Calcium is an essential mineral for eggshell formation as well as bones formation and growth. Without sufficient calcium, eggshells can become thin and the eggs will break. Or young birds may develop deformities in their bones.
Female birds change their diets during nesting season to obtain calcium-rich nutrients. Seed and insects alone are insufficient. They provide only 10 percent of the calcium needed for egg laying.
Garden songbirds do not "store" extra calcium needed for egg laying. That would make the females too heavy and less maneuverable. So where do they get it? By gobbling up calcium within hours of egg laying.

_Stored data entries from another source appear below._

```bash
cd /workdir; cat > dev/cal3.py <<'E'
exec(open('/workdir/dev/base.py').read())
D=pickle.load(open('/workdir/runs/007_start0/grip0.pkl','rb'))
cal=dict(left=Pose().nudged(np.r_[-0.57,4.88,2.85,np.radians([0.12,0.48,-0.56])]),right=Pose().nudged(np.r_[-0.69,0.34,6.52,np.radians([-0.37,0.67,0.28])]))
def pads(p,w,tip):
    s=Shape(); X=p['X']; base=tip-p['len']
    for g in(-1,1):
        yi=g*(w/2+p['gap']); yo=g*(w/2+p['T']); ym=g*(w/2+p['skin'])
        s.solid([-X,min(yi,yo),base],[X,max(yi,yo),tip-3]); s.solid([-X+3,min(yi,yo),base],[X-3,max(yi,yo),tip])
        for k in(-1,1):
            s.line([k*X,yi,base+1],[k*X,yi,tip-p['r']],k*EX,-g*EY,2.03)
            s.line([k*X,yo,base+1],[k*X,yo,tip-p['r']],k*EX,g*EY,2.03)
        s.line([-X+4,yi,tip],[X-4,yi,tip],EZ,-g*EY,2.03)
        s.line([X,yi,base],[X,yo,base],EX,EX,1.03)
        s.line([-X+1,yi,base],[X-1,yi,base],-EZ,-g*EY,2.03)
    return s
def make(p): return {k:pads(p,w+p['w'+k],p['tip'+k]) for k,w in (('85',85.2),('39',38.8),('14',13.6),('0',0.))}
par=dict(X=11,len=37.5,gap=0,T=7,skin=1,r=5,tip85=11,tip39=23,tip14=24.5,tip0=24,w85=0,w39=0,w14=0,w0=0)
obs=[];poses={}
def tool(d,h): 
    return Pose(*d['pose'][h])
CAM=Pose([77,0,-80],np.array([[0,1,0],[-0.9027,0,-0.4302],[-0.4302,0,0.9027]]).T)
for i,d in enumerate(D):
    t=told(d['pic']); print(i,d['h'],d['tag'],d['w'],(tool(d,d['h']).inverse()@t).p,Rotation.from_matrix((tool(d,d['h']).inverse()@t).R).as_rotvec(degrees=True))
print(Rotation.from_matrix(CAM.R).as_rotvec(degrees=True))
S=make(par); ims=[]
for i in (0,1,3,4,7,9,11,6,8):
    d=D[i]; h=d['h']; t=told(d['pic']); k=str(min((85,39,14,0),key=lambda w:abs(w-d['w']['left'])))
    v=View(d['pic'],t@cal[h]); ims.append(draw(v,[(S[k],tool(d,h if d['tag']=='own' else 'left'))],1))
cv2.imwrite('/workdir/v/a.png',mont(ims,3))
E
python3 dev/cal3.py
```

One British study found that a female bird deposits 60 percent of the calcium needed for the eggshell within eight hours prior to laying. At this critical time, females must forage to collect huge quantities of calcium. They depend on calcium-rich nutrients naturally found in the soil, usually calcium carbonate. Fortunately that is found in many limestone-rich deposits in the Lehigh Valley area. But when acid rain saturates the soil, the amount of calcium may become insufficient.
Millipedes, worms and woodlice are part of birds' diets. The insects themselves don't provide all the necessary calcium needed for egg laying, but the soil in the insects' gut does. Some birds even consume shells of spent eggs from their own broods.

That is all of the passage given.